The spotlight was shining down on me, the heat from its powerful rays warming my body. Everyone was applauding—Sergeant, Dad, Sid, my classmates and teachers. Gavin was standing in the front row. As I took a final bow, he tossed me a bouquet of roses.
“Look, your leading man has arrived!” Jazzy said, nudging me with a sharp elbow.
If I could go out with one guy in the whole school, in the whole world, it would be Gavin Baldwin. He’s made my heart throb out of my chest for years. His wild jet-black hair begs to be touched. He has dreamy deep baby-blue eyes and a smile that ignites fire in my soul. He wears a gold thumb ring and dresses in traditional hipster black. Coolness oozes from his skin.
At 10:55 A.M. Monday, Wednesday, and Friday, he slithered in sexiness as he walked to American History class.
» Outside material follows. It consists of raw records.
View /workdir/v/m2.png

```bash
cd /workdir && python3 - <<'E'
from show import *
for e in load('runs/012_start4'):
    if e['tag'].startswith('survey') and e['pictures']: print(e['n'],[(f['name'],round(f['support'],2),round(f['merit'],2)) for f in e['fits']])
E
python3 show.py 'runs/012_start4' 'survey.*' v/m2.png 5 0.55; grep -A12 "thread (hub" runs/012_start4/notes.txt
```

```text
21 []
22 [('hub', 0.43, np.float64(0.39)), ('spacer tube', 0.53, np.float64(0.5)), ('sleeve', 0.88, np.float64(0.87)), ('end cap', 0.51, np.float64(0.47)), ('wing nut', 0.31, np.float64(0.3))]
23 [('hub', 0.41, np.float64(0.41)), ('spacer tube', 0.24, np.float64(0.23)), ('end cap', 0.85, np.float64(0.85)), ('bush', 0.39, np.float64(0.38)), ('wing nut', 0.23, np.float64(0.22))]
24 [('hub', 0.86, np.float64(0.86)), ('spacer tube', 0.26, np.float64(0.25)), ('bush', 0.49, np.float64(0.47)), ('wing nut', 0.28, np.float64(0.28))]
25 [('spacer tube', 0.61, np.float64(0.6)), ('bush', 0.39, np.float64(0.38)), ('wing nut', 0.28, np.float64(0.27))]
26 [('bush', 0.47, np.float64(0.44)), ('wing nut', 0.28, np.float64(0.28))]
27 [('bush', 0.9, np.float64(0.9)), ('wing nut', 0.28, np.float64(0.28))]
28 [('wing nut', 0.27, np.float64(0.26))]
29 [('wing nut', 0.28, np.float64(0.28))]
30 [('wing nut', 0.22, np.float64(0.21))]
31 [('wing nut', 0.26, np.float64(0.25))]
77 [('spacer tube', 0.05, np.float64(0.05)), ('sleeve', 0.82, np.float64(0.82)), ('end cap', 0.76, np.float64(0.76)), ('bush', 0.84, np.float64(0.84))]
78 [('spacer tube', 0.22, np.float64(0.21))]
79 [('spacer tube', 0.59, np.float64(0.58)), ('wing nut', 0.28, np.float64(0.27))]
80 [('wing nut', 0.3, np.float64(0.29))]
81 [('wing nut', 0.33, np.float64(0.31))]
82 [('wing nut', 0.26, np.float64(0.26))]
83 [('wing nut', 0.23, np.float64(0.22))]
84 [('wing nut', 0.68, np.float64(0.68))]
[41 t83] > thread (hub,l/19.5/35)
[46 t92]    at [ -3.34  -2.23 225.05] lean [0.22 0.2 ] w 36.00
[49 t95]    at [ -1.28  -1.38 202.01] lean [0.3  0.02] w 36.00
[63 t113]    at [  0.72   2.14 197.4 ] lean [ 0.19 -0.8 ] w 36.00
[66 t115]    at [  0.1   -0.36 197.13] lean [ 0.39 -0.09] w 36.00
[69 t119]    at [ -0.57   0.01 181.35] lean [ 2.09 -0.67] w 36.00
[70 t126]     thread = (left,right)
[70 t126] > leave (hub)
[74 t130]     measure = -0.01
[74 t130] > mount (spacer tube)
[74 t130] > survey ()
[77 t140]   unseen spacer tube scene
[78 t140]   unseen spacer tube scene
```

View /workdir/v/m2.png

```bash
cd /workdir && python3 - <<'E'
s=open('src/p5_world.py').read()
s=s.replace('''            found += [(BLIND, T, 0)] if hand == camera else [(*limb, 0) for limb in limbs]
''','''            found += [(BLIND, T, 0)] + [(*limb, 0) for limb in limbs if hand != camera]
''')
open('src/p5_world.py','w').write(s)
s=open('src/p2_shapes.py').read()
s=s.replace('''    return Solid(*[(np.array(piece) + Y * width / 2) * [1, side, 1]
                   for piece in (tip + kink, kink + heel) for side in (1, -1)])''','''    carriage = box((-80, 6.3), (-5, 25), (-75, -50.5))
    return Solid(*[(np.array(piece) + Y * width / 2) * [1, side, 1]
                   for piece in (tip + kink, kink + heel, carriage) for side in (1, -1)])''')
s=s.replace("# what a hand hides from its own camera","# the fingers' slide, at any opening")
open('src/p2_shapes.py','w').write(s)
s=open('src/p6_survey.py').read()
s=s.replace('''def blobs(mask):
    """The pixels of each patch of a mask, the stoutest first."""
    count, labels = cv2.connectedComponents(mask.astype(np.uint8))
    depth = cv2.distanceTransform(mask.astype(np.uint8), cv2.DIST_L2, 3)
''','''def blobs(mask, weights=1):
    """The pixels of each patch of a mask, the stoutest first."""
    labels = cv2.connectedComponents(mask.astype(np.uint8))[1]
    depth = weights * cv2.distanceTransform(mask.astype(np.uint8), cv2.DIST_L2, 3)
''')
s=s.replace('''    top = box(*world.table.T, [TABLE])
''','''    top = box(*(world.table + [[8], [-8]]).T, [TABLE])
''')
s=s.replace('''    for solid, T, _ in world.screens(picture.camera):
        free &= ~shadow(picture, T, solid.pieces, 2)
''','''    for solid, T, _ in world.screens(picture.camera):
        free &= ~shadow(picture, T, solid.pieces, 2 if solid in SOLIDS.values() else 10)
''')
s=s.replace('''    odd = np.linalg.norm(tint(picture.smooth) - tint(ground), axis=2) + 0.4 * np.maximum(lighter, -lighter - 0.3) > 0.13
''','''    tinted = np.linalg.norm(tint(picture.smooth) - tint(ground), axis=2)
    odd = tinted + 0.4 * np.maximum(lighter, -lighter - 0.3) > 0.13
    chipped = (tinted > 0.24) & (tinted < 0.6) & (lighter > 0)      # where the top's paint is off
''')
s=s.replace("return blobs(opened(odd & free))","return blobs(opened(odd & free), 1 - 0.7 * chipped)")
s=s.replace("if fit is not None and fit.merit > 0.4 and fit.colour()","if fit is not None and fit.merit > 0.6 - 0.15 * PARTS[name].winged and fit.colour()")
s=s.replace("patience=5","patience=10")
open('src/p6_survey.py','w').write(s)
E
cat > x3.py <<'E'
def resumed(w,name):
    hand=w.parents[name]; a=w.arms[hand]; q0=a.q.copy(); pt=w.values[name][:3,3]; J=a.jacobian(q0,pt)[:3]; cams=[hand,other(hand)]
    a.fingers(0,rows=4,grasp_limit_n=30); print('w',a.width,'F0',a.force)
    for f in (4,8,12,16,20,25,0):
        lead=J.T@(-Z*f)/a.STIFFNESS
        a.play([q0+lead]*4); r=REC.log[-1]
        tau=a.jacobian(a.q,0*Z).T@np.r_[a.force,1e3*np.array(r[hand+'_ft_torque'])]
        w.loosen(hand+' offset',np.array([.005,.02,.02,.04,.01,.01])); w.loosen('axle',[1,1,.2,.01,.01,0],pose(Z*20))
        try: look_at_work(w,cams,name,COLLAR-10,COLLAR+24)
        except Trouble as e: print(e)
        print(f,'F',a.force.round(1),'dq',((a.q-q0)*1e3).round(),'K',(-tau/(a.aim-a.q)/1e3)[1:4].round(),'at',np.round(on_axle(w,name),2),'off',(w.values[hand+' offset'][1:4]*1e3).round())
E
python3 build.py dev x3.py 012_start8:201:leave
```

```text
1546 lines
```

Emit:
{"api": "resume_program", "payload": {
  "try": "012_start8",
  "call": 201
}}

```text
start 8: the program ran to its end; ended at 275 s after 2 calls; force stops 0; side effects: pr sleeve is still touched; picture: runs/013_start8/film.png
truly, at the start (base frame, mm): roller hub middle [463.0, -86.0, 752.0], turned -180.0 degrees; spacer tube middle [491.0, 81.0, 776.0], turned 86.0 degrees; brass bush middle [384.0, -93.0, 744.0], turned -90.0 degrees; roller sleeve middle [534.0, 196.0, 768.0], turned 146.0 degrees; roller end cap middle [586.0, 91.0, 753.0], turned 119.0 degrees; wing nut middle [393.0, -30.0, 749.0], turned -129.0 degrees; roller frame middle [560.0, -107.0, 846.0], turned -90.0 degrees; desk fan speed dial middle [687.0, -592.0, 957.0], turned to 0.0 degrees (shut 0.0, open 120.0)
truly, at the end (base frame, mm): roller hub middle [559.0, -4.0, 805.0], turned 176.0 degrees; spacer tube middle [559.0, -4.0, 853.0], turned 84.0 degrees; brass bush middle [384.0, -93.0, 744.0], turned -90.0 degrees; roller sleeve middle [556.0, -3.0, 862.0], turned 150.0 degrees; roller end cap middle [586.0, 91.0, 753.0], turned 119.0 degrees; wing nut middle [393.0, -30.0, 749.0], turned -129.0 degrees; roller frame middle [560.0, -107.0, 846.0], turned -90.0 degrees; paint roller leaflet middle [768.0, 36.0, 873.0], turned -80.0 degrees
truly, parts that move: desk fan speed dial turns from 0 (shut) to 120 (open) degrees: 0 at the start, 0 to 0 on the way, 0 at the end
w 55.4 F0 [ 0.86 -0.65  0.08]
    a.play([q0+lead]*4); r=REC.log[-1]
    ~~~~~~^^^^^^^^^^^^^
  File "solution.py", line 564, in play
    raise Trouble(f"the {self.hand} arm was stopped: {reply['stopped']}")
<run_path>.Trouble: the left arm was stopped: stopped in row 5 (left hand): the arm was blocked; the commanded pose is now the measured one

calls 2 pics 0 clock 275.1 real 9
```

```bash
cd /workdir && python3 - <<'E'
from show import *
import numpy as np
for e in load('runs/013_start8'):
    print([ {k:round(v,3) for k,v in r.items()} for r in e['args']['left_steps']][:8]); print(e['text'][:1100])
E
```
My favorite time of the day, the time when I could pass his groovy self in the corridor on my way to Algebra 2. And if I was lucky, I could gently brush up against him.
The wonderful thing about Gavin, and why I loved him more than a front-row seat to Chris Rock, was that he did something the other coolheads didn’t do when they glanced in my direction—he smiled. This miracle had happened seven times. The first time occurred when he was parking his blue Volvo and Jazzy pulled in next to him. He smiled at me three times when we passed in the hallway at 10:55, twice as we waited in line for turkey and gravy in the cafeteria, and once when I was on my way to the bathroom and he was waiting for the water fountain. Gavin’s deep blue, dreamy eyes pierced straight through me and his soft lips glowed like a marquee that read: KISS ME! For those seven moments we connected.
&
nbsp; But today Gavin walked by me without making eye contact. Suddenly a female skeleton with hair caught up with him and the giggling couple plopped down in the fifth row. Gavin snuggled close to his anorexic supermodel girlfriend—his tragic flaw. Spiral binders and a hard wooden armrest were the only barriers between them.
“If he only knew his true love was over here, sitting next to me,” Jazzy said supportively, “he’d give Stinkface Travers das boot!”
“I can’t compete with her. She’s magazine glam and spends all her time getting waxed! She was left back in kindergarten, which means she has an extra year’s growth in the boob department.”
“Get out!” Jazzy laughed.
“She’s so big,” I teased, “her bra should be on display at Ripley’s Believe It or Not Museum!”
Jazzy laughed again. “No, she’s just got a daddy who’s a plastic surgeon,” she comforted me.
“Her body’s so perfect, she got an A in Anatomy—without taking the class,” I continued, on a roll.
Jazzy and I giggled. “Quiet down over there,” Mr. Barker scolded.
I wouldn’t have been able to survive this kind of trauma without a true-blue friend like Jazlyn Peters.
LOVE AND LAUGHTER
Before that first smile from Gavin in the school parking lot, I’d had a comical series of “drive-thru” relationships with the opposite sex. The first was Mickey Collins in preschool. I, the patient, was lying on my back on the floor in my red Healthtex dress, and Mickey, the doctor, was kneeling over me with a long wooden spoon. Fortunately Miss Burke discovered us before any diagnosis was made.